Governments are often unwilling to pursue compensation because it implies an acceptance of guilt on behalf of the officials involved who might be sitting politicians, and who might not yet have been convicted in their jurisdiction. They might also be unwilling due to lack of expertise or legal resource. In very corrupt or very poor environments, the requirement that the government will make a formal request for compensation or will have taken action against the officials is unlikely ever to be met. Furthermore, as UK courts only appear to recognise the amount of bribes paid as the compensation level, and the full social harm that corruption has caused is not taken into account, the amounts that a victim government could seek are likely to be relatively small. It is possible that the legal costs of pursuing a formal claim for compensation, particularly if contested, could make such an exercise almost pointless.
It is now up to the discretion of the UK government as to whether and how it returns the money from fines in such cases which are sent to the Consolidated Fund – the UK Government’s central bank account. Considerable thought needs to be put into how to establish an effective and fair mechanism to do this and how to ensure greater consistency across the different legal processes in how compensation is paid.
Were the victims of corruption properly represented at the hearing?
The SFO put before the court two expert witness statements as to the harm caused by the company’s corruption in Kenya. The first, available to view here, was provided by Nicholas Cheeseman, Associate Professor of African Studies at Oxford University who has particular expertise on Kenya. The second Kenyan was provided by the anti-corruption activist John Githongo; his statement can be viewed here. However, the defence objected (partly on the grounds that it would put the company at a disadvantage to the individual defendants) and the court upheld their objection on the grounds that the original trial judge and the UK judiciary recognise the damaging impact of corruption, and that there is OECD material to that effect. Mitchell questioned whether the statements would add anything to that knowledge and would therefore be of any relevance in assessing harm and culpability.
Given that the original trial judge recognised that the real victims of the company’s corruption were the people of those countries, it remains to be seen how these victims can be properly represented in UK corruption trials such as this. Accepting expert testimony from within the country about the impact of a specific corruption crime would be one way of ensuring this. Another way would be to see if Community Impact Statements could be adapted for overseas corruption trials.

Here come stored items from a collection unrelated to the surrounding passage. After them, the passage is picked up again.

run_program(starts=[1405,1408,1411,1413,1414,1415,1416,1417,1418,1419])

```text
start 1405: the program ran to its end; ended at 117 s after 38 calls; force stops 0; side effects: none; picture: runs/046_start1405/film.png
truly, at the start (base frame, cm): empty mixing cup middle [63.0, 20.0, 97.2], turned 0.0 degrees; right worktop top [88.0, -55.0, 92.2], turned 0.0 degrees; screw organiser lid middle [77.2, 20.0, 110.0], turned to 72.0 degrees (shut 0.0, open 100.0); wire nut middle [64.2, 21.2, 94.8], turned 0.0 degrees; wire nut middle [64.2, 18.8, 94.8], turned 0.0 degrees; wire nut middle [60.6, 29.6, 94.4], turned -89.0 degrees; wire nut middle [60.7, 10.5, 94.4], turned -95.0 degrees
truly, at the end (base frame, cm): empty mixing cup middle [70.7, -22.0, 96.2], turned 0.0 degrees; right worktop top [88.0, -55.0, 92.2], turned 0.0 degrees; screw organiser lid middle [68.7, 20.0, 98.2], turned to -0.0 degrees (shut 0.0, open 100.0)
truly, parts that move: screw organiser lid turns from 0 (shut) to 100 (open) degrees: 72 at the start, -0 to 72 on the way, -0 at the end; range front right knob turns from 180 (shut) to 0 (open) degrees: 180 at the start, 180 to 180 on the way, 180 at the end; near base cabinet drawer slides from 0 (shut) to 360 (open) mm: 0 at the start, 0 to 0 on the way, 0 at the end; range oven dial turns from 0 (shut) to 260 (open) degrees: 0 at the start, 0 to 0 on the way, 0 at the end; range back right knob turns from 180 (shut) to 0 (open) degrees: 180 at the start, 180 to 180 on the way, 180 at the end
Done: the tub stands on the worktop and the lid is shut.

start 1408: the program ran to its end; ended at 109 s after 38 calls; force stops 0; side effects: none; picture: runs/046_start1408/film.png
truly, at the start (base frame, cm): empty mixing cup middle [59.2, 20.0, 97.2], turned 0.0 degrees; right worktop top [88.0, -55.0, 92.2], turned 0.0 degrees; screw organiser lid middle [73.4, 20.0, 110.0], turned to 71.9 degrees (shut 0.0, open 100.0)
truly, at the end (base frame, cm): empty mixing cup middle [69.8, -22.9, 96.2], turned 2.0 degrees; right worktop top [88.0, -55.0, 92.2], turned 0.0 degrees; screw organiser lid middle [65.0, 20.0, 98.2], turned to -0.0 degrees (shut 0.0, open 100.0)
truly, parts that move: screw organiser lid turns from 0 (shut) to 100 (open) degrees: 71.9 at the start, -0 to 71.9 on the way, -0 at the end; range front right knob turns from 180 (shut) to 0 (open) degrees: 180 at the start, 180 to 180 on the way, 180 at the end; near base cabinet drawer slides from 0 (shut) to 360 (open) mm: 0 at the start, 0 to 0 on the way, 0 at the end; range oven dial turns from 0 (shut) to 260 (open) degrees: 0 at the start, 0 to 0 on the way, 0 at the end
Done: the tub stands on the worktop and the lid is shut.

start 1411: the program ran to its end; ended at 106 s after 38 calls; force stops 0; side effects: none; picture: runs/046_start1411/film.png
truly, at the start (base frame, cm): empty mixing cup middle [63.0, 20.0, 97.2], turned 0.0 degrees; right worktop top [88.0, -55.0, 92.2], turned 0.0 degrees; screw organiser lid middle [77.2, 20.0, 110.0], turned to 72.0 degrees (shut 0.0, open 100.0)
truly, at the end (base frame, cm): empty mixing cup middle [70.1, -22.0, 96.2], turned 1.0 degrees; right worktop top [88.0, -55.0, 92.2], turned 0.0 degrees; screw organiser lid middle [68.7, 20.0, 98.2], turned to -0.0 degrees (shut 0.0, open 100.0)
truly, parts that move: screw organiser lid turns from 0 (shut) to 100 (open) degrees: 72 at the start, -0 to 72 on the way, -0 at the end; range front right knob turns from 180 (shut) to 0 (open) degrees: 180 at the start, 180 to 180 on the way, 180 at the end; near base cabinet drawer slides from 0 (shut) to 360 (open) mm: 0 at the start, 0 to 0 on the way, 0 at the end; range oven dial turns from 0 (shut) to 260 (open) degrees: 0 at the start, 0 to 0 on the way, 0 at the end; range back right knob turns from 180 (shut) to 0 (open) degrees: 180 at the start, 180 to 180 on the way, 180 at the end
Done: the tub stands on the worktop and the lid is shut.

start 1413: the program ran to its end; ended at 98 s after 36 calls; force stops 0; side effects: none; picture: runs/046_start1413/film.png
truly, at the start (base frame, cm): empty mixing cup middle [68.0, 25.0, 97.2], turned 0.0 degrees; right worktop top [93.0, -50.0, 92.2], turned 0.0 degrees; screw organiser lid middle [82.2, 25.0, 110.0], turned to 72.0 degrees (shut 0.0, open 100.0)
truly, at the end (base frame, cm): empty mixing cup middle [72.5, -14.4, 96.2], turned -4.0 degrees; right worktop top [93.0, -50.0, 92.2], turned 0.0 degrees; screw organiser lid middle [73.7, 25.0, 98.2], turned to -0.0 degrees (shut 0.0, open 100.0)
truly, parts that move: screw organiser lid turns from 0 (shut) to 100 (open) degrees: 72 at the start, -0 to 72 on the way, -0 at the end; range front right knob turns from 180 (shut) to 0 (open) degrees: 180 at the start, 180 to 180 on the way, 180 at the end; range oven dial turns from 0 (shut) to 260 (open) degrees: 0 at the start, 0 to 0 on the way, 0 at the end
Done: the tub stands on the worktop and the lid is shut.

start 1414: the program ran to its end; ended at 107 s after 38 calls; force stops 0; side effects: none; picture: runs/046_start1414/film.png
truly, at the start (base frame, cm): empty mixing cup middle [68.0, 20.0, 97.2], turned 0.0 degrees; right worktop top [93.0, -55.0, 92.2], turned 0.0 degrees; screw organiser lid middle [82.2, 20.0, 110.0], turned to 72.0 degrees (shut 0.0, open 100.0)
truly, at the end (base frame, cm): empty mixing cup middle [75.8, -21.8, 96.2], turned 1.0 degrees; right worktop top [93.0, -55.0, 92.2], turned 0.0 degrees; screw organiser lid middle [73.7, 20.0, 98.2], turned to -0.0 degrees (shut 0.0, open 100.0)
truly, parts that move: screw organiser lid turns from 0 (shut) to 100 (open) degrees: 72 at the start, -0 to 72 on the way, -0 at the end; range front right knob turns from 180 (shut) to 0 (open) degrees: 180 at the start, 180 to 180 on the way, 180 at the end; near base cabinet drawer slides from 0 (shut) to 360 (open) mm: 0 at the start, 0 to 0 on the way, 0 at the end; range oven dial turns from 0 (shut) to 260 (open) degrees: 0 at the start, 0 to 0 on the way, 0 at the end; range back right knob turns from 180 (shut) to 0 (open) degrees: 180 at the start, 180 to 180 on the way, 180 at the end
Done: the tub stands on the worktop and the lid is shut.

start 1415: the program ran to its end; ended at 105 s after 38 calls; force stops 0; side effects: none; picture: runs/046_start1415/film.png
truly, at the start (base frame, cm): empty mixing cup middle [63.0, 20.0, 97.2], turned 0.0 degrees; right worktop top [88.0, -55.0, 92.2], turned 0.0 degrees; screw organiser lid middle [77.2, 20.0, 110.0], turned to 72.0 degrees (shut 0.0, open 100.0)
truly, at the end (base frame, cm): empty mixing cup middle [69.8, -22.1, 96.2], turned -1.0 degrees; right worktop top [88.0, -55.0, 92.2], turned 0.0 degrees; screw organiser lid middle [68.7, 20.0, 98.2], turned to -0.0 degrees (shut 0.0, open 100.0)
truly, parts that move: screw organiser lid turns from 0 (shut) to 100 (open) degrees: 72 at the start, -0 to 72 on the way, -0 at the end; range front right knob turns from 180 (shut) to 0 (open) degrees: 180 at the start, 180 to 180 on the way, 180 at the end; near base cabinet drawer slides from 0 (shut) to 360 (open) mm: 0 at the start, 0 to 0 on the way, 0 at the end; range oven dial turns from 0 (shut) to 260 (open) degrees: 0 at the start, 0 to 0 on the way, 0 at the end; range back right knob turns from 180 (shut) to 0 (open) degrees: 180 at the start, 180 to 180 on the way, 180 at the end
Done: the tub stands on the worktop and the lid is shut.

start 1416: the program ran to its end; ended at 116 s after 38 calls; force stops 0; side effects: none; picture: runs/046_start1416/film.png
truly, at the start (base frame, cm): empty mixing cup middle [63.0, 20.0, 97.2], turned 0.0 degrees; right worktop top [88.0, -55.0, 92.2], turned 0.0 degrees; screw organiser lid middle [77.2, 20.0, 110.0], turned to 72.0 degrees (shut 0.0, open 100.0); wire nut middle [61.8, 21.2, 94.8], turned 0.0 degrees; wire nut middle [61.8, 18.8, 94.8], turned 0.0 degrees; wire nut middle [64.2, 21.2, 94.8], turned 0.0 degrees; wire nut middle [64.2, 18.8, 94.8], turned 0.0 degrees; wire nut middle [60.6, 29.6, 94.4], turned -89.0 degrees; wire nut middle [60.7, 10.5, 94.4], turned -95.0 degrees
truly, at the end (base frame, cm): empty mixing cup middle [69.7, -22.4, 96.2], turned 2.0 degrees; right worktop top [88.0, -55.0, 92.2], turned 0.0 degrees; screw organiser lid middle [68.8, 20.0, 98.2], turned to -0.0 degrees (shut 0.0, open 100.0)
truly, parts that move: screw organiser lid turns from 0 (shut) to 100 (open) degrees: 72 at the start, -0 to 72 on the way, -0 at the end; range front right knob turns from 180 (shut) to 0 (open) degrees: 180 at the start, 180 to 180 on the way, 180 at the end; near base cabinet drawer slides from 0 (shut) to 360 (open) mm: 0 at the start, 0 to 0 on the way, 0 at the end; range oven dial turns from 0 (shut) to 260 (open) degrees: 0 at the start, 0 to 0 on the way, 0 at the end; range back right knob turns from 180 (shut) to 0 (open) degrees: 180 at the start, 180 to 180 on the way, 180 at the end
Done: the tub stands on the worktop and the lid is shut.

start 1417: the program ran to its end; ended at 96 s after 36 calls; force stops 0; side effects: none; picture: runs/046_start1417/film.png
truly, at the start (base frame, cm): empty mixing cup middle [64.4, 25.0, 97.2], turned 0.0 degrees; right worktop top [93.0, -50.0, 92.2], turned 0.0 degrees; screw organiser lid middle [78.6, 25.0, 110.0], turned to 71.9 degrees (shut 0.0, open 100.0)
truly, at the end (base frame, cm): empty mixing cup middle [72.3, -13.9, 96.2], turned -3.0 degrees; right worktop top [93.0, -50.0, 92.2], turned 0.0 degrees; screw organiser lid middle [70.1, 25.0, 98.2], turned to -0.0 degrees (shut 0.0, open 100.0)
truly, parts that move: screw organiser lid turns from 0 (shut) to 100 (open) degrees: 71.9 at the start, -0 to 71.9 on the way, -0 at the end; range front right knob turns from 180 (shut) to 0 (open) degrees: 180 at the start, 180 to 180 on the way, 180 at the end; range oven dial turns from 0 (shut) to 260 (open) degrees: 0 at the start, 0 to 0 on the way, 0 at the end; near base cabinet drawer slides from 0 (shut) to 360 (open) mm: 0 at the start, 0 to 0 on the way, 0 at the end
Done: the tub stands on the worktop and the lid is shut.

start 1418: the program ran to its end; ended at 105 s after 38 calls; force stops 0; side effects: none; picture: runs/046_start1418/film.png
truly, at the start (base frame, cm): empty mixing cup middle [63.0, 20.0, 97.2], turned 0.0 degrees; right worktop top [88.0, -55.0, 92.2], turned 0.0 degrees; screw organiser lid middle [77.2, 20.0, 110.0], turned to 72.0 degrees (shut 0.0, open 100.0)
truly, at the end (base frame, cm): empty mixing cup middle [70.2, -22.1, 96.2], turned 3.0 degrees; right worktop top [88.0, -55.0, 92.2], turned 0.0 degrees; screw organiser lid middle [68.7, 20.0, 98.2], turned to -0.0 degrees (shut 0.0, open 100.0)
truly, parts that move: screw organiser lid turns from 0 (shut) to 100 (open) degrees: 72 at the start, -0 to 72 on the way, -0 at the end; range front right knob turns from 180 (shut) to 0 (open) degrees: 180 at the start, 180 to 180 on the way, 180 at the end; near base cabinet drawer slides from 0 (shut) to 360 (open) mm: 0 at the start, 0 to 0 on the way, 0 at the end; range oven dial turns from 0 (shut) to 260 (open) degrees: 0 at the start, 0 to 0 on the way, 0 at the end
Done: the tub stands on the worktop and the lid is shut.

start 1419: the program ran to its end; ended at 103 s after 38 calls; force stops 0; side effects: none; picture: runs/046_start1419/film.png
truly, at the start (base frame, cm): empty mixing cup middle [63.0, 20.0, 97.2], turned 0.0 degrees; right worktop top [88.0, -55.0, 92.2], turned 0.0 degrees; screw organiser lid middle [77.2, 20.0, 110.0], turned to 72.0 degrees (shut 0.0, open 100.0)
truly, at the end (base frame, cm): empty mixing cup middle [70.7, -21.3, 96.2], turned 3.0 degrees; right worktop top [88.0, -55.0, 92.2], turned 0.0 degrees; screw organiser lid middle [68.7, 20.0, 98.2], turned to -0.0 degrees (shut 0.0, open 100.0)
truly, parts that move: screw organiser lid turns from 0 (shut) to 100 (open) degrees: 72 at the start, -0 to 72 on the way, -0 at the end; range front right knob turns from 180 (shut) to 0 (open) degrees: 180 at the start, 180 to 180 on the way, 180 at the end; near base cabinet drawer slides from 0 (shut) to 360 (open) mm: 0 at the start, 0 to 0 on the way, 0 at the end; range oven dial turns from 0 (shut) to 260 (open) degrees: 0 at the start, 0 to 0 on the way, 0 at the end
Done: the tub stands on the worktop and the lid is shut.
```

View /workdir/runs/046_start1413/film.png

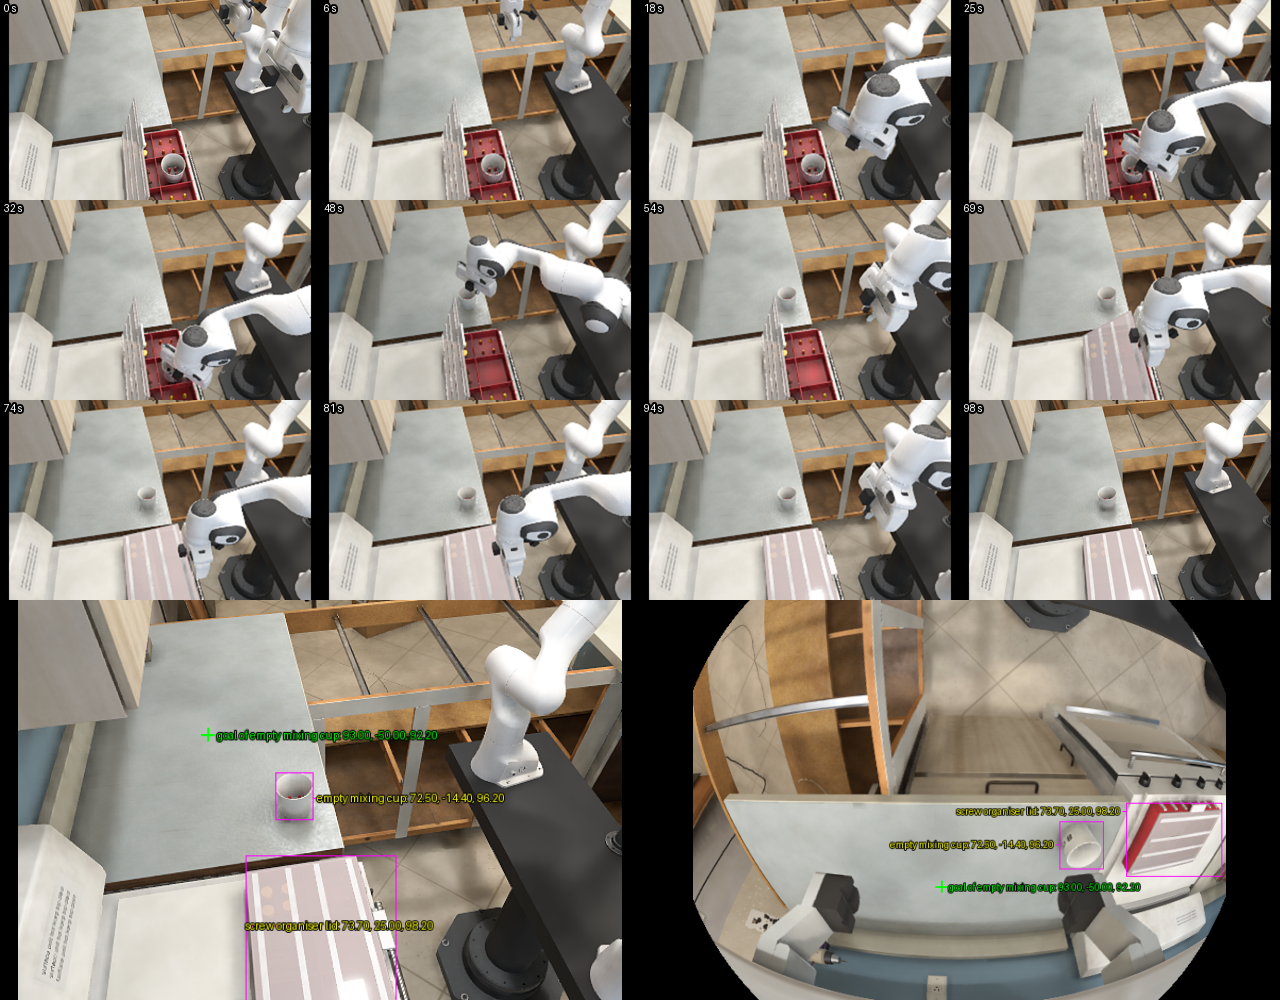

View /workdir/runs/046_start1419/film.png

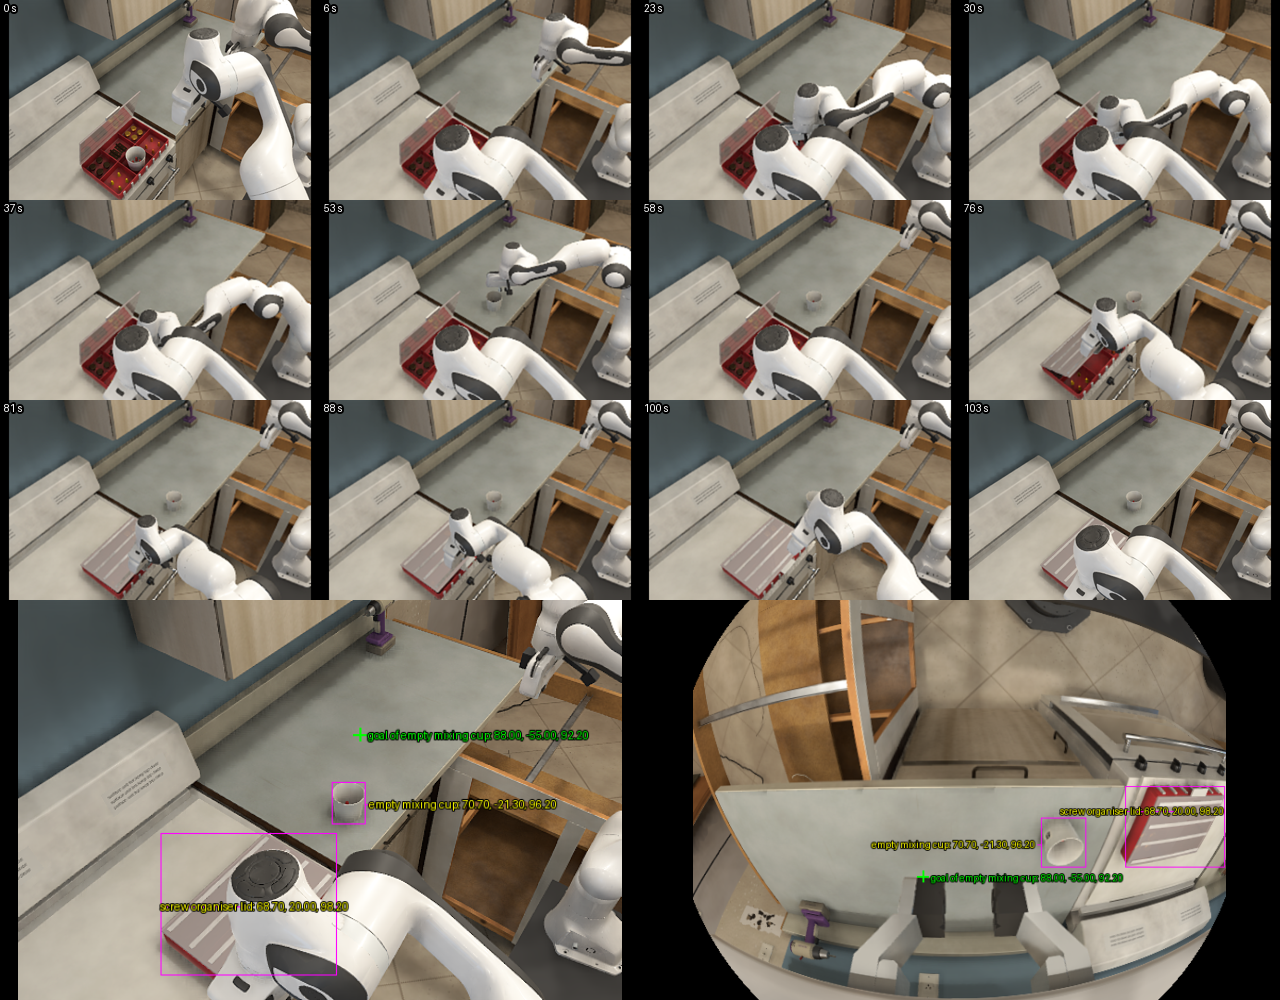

The assumption that the UK judiciary and courts somehow know how bad corruption is and therefore do not need to hear evidence of the impact and social harm of specific corrupt acts is frankly rather arrogant. It is hard to imagine another area of crime in which the judiciary would take such a position. The result of that position is that courts can be presented with as much evidence as to the good character of a defendant or the standing of a company – including in this case a letter from a local MP – as the defence cares to submit, but no evidence of the impact that the corruption they engaged in had on the local communities where it took place. This is surely not a sustainable position.